Sessão da meia-noite no Bacacheri

Laura Pointras, por alguns anos (pós 11 de setembro de 2011) pesquisa sobre a segurança nacional e passa a receber e-mails anônimos, assinados sob o pseudônimo de “citizen four”. As mensagens falam sobre documentos secretos do governos estadunidense. Em junho de 2013, Laura Poitras vai a Hong Kong encontrar-se com o remetente dos e-mails, Edward Snowden.

A diretora Laura Poitras é conhecida por documentários de forte cunho político, como My Country, My Country, pelo qual recebeu uma indicação ao Oscar. O filme, que se passa no Iraque ocupado, colocou a cineasta em uma lista do Departamento de Segurança Nacional dos Estados Unidos, fazendo com que fosse muitas vezes parada em aeroportos, tendo objetos verificados e apreendidos. Ela continuou a demonstrar interesse pelos EUA pós-11 de setembro com The Oath e agora fecha sua trilogia com Cidadãoquatro.

Cidadãoquatro – Diante de seu histórico investigativo e político, a diretora chamou a atenção de Edward Snowden, que iniciou um contato cheio de mistério e informou possuir documentos que provavam que agências do governo norte-americano estaria recolhendo dados pessoas da população.

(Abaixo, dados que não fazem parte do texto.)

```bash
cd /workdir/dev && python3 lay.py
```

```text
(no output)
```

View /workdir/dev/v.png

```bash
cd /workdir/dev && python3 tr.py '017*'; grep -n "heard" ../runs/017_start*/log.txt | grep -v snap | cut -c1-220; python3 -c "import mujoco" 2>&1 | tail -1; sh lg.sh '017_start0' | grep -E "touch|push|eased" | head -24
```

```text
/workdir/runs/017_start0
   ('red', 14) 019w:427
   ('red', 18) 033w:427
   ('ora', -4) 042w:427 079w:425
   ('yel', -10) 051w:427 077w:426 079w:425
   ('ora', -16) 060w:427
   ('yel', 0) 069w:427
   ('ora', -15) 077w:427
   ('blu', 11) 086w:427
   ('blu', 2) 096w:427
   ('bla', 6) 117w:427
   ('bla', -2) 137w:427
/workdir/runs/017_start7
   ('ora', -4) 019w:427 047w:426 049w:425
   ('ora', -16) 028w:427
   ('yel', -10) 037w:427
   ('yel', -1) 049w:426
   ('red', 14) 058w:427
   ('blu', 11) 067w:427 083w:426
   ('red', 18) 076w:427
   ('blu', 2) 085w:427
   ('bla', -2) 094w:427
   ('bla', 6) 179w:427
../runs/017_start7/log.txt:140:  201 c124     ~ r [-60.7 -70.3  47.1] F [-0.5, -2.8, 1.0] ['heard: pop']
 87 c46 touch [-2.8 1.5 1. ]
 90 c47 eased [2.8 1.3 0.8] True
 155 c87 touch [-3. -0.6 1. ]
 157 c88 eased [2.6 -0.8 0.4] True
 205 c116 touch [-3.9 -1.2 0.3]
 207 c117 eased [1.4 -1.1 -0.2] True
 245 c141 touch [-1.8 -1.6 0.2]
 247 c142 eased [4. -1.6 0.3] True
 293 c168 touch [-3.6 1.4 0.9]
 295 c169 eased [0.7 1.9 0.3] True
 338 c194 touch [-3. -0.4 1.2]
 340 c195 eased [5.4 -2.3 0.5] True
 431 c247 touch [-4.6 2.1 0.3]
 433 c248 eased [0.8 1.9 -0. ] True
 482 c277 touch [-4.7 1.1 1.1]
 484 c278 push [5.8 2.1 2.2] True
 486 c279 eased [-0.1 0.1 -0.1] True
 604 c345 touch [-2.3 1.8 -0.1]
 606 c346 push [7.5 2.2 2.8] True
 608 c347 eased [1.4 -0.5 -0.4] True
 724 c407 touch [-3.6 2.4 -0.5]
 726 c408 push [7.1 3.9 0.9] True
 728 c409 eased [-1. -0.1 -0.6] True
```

O longa retrata desde o primeiro contato com Snowden e passa por todo o período em que ele, a diretora e o jornalista Glenn Greenwald, do The Guardian, discutiram como ocorreria o vazamento das informações. Enquanto Snowden era a fonte e Greenwald era o representante da mídia, Poitras era a responsável pelo registro das conversas.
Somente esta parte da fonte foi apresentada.